TribBlog: Permanent School Fund Rebounds. But Will Schools Benefit?
The state’s permanent school fund, which spins off money for textbooks and the like each year, has recaptured billions of dollars after a frightening downward spiral this spring. Trouble is, the increase in the fund may produce no increase at all in education spending. The real beneficiaries of the fund often are the state legislature and its priorities outside education.
The state’s permanent school fund, which spins off money for textbooks and the like each year, has recaptured billions of dollars after a frightening downward spiral this spring.
The fund now stands at about $22 billion – after plummeting to less than $16 billion. The previous peak had been about $25 billion, said State Board of Education Member David Bradley.
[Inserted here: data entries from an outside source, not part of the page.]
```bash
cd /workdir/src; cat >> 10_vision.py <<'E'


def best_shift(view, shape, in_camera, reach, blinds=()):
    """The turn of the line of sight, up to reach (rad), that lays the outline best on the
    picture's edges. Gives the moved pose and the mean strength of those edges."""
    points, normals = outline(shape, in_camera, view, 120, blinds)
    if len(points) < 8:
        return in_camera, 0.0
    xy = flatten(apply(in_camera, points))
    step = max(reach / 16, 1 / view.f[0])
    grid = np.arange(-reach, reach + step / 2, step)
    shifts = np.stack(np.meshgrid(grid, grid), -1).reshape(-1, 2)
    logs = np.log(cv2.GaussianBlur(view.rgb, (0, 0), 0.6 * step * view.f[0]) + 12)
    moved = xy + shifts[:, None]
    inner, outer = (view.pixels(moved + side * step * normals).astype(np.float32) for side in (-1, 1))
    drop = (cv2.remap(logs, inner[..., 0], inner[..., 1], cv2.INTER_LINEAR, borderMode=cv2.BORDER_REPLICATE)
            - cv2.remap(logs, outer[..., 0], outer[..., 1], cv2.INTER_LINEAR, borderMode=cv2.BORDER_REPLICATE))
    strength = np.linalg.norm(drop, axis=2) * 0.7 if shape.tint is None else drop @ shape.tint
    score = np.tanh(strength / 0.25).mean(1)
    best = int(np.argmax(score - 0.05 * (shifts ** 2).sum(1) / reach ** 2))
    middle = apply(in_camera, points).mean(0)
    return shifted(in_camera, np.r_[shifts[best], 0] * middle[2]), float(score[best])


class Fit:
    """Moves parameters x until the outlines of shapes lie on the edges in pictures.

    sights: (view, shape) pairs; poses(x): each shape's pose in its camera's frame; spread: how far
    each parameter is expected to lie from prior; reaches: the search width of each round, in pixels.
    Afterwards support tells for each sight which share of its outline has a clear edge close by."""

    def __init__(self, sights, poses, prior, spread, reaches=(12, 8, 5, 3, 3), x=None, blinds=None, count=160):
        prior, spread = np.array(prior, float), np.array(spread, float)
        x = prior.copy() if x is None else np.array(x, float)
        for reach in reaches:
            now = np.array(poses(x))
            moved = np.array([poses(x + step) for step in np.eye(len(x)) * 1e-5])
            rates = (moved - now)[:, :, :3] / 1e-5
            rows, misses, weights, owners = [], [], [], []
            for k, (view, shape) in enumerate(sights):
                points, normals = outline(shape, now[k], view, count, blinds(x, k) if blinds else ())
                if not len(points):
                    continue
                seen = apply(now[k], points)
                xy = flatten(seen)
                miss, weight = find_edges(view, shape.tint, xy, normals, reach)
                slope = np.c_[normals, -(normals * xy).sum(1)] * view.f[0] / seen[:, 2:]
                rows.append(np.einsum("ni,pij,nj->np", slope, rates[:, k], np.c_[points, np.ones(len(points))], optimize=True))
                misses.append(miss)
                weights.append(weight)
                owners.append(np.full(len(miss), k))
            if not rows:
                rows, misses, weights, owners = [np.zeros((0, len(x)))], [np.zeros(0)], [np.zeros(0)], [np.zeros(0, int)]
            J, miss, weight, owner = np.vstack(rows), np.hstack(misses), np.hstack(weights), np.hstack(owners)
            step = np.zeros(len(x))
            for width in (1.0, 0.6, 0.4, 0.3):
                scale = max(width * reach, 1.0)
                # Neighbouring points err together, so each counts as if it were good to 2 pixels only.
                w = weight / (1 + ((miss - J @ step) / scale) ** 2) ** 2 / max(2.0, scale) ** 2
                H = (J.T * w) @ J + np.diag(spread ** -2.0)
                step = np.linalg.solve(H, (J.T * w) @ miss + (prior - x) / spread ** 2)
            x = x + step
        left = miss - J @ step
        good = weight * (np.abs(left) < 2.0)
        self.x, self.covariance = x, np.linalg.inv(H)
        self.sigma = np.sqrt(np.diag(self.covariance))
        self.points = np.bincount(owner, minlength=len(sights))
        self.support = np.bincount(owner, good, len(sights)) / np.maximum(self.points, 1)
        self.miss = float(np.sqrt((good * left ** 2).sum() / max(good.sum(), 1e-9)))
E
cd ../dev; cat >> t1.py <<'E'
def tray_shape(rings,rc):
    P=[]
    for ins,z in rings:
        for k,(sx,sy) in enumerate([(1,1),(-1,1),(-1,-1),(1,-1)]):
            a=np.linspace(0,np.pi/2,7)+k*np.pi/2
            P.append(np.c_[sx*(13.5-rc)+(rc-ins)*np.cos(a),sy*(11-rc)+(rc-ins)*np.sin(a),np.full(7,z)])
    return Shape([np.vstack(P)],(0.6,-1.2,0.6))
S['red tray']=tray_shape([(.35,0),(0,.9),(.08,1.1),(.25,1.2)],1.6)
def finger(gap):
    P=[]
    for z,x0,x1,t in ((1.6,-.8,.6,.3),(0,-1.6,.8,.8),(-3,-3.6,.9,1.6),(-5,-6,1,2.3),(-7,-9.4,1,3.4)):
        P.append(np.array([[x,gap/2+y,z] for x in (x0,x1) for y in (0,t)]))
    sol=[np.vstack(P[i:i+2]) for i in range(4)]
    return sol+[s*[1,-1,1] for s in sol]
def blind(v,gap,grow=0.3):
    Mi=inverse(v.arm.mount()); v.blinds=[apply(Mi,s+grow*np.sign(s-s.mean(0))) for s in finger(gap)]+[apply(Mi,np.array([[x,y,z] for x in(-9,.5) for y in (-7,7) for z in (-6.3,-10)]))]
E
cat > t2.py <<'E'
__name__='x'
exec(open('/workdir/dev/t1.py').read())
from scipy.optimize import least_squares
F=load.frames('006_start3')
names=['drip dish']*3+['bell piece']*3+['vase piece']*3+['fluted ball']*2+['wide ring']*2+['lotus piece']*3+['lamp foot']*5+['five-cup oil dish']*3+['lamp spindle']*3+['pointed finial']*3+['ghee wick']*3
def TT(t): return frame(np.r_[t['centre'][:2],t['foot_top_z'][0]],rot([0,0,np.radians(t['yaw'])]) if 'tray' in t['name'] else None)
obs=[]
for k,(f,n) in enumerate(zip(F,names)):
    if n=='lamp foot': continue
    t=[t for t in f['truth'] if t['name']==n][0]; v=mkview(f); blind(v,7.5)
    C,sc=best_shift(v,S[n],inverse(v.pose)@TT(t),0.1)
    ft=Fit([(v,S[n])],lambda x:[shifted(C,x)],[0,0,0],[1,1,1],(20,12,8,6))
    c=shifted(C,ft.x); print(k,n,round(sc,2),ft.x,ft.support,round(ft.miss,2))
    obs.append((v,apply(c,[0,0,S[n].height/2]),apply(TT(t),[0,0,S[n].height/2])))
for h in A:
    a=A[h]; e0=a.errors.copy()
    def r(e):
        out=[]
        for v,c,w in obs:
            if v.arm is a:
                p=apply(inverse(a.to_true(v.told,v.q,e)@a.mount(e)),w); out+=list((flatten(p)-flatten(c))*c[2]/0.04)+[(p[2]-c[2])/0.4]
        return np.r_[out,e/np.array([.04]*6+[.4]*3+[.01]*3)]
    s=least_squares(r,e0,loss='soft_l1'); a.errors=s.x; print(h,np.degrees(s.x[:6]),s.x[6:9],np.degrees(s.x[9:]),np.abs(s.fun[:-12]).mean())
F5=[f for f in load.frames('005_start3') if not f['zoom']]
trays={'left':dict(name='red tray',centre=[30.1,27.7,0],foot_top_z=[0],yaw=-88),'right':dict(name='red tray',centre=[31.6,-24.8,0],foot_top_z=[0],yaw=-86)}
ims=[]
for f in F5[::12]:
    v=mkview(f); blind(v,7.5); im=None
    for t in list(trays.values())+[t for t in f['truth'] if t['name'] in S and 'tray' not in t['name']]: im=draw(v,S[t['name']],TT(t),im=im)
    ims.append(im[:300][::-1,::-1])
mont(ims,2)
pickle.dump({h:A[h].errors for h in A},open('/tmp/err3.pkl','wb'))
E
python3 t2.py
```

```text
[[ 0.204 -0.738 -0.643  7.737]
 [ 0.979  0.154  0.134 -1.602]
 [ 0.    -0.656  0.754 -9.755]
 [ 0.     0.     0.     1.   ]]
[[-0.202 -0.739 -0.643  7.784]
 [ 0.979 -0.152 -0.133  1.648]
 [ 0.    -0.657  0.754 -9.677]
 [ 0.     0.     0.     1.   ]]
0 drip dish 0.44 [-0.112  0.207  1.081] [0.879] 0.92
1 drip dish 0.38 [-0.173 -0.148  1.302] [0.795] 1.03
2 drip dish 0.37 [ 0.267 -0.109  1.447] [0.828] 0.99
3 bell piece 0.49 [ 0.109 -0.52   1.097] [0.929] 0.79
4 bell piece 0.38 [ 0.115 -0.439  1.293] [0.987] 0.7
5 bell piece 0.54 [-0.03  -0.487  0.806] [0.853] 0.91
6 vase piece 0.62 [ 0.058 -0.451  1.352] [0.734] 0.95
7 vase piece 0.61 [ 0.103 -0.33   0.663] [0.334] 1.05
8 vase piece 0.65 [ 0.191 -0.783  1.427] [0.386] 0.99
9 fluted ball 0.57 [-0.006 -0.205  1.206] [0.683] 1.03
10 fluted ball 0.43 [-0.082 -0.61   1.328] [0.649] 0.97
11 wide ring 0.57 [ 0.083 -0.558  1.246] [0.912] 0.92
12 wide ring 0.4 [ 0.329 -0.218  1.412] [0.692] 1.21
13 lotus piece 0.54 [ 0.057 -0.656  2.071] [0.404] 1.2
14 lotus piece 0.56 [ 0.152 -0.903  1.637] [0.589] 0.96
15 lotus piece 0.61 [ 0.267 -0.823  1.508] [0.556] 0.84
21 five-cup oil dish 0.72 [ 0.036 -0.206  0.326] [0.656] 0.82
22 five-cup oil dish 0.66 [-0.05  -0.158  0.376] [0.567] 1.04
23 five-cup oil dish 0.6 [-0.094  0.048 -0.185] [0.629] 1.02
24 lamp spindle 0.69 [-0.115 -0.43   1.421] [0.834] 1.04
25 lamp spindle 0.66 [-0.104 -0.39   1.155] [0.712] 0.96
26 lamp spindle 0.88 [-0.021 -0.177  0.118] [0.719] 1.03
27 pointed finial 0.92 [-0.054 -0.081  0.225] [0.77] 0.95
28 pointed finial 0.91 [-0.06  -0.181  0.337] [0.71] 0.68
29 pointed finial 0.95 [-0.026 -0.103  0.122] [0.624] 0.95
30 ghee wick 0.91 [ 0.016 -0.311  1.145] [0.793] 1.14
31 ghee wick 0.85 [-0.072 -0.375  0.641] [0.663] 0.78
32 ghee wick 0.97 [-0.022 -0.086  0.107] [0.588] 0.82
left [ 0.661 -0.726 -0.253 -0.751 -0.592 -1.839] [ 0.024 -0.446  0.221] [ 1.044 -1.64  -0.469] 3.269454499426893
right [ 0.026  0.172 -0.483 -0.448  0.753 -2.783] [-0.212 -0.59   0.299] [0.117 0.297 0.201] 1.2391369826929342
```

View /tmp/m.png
Trouble is, the increase in the fund may produce no increase at all in education spending, Bradley lamented. Indeed, he said, the real beneficiaries of the fund often are the state legislature and its priorities outside education.
“The money does go to public education – but every dollar that comes from the school fund is one dollar less goes into education from other coffers,” Bradley said.
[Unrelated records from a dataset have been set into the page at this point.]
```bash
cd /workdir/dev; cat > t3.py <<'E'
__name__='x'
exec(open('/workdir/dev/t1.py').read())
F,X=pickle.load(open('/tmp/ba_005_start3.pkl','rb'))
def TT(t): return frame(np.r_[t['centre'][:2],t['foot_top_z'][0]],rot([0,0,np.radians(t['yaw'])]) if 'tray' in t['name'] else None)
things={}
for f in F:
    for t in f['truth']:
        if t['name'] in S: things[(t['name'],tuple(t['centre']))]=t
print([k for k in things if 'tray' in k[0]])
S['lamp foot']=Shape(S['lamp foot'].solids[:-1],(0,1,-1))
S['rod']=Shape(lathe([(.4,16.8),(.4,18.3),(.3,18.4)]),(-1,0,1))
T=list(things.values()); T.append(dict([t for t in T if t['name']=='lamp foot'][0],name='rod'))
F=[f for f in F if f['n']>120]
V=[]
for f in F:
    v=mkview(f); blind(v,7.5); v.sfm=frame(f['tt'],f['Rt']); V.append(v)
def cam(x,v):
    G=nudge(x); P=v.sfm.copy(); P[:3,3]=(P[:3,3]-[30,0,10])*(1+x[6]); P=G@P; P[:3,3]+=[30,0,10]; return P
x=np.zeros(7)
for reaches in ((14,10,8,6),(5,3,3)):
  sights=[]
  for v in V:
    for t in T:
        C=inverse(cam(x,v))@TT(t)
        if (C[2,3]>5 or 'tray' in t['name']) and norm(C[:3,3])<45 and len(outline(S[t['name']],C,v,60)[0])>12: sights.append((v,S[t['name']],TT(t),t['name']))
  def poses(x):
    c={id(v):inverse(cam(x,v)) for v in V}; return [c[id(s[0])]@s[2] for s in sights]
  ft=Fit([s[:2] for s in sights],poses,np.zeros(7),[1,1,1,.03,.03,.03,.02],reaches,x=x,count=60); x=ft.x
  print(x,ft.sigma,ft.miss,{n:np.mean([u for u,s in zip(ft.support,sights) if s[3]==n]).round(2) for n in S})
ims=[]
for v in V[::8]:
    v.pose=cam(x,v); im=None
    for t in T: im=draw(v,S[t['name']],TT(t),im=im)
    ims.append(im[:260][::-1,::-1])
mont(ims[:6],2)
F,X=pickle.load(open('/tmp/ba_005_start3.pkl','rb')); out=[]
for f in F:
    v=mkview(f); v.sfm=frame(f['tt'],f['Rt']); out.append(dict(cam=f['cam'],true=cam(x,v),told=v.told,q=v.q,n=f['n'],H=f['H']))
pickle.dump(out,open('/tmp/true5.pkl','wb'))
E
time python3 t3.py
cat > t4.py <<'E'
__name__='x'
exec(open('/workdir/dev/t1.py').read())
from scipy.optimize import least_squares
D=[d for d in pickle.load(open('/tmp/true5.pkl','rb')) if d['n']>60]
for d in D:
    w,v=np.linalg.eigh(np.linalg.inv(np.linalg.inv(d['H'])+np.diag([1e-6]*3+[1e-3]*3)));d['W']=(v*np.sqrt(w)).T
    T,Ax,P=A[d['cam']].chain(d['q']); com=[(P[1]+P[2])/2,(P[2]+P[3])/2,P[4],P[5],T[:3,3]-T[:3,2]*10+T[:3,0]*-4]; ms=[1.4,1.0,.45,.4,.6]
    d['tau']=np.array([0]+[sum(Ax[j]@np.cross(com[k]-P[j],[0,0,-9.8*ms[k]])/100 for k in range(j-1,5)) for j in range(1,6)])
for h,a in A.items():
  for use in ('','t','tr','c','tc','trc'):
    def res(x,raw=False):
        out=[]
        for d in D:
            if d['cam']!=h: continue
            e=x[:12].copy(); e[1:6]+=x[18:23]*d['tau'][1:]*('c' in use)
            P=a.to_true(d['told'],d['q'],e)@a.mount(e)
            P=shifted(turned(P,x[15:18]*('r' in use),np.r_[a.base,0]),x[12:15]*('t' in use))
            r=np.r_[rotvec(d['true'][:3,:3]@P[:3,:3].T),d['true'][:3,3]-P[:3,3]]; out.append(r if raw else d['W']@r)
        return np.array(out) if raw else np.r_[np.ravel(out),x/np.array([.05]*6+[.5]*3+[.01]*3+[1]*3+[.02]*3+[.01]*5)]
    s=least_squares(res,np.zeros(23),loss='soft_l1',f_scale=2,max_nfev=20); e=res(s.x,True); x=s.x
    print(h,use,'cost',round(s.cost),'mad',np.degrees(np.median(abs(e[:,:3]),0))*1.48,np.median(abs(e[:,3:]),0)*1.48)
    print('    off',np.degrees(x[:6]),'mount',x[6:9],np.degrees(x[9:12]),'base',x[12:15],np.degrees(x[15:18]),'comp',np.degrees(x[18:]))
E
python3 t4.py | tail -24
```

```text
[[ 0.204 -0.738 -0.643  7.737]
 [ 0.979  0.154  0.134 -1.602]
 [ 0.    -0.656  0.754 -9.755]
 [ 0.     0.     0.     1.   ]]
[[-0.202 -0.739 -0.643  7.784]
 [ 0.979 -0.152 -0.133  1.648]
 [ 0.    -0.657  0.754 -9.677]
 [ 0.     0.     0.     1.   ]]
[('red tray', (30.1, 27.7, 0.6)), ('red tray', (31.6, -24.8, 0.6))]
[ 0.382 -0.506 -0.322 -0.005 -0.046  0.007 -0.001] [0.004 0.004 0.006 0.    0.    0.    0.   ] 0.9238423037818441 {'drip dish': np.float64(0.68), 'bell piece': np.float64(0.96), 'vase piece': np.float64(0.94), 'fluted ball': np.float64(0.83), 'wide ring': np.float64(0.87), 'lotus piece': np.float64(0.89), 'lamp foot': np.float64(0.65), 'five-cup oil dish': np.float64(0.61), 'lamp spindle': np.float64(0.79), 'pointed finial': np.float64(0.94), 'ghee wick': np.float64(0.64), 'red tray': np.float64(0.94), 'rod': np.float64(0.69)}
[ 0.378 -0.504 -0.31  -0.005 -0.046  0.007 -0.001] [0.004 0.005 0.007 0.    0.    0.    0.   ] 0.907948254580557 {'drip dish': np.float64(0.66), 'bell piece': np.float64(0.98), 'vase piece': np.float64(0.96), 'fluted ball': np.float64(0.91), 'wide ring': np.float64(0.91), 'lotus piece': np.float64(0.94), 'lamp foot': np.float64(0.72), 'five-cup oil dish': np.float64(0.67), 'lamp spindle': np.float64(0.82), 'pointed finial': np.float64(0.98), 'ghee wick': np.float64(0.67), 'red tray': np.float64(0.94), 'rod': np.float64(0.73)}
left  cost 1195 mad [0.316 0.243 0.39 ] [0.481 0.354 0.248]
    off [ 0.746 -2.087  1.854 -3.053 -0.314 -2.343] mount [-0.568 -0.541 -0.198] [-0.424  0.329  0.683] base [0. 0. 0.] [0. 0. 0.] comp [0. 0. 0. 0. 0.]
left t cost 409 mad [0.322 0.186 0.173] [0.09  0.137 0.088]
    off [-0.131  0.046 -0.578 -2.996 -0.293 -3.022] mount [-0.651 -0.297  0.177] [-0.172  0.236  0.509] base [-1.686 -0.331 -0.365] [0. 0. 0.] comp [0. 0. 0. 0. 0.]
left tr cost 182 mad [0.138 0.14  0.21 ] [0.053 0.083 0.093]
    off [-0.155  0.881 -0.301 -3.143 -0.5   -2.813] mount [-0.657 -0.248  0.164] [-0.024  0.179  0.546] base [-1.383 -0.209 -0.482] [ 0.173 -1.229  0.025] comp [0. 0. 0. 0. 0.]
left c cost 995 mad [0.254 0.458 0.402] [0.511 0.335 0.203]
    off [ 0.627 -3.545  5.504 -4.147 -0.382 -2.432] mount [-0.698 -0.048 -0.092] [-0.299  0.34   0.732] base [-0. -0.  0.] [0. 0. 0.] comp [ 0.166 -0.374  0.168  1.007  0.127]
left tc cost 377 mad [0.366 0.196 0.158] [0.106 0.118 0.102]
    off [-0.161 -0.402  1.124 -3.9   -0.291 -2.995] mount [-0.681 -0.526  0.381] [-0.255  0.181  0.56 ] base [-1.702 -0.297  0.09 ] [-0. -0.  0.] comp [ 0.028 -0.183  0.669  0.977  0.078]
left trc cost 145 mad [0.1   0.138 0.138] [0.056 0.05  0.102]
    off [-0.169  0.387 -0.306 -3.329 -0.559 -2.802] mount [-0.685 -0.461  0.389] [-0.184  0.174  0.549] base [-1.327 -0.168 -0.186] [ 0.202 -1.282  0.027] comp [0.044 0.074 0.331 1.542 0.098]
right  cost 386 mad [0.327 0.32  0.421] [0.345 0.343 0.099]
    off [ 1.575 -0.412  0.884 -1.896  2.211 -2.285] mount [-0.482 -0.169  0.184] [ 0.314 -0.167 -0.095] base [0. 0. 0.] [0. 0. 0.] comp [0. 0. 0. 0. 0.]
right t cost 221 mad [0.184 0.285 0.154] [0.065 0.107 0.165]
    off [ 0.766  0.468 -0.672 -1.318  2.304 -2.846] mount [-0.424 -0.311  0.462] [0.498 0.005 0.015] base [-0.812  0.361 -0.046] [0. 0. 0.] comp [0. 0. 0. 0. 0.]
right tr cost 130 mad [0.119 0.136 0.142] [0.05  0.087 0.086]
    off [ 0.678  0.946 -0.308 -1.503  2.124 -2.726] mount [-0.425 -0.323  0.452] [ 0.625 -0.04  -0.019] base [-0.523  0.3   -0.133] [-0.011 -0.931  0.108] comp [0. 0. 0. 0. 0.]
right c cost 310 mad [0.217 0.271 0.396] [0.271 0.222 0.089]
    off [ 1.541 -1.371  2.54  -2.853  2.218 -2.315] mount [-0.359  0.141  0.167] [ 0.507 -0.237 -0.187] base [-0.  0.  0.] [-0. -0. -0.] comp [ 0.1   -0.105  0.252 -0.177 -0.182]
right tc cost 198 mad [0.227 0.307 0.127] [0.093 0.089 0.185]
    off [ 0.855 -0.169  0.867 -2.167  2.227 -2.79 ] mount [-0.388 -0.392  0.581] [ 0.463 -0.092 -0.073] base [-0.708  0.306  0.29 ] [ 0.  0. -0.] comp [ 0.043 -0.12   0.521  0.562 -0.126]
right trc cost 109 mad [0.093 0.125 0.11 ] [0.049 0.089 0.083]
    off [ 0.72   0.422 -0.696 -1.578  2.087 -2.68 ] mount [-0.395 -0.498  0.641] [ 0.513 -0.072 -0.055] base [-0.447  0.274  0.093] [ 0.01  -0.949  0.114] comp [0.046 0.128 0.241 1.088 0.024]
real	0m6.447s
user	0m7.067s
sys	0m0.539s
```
He added: “We have a love-hate relationship with the legislature.”
No wonder, given the odd power-sharing arrangement over the school fund. The state school board, with a little help from the constitution, decides how much of the fund can be spent each year. The product of that decision — a percentage — is called the “available school fund” for a period of two years.
But the board has no say in how to spend the money – that’s the legislature’s business. The nature of politics being what it is, legislators naturally want as much of the permanent school fund as they can get. Sure, they have to spend the money on textbooks or other school matters — but that just frees up other money to spend on transportation or crime or border security. And in a state where most everything goes somewhat underfinanced, any skimping on schools won’t get undue notice.
That leaves the board in the awkward role of gatekeeper over a fund over which they cannot spend. What makes it doubly frustrating is that the guard-dog role is the only board power enshrined in the constitution — everything else, as Bradley put it, is subject to "the whim of the legislature." The board cut the available school fund to just 2.5 percent of the total for the current biennial. The economic downturn did the rest: The fund balance fell so low its 10-year performance triggered a constitutional provision freezing all allocations.
Of course, two can play the gatekeeper game, as did the legislature when it cut the school board’s most recent request for textbook money by 15 percent.
Now with the fund again relatively flush, two board of education members said they likely would vote to restart payments to the legislature from the school fund at their regular November meeting. What happens to the money after that is quite out of their hands.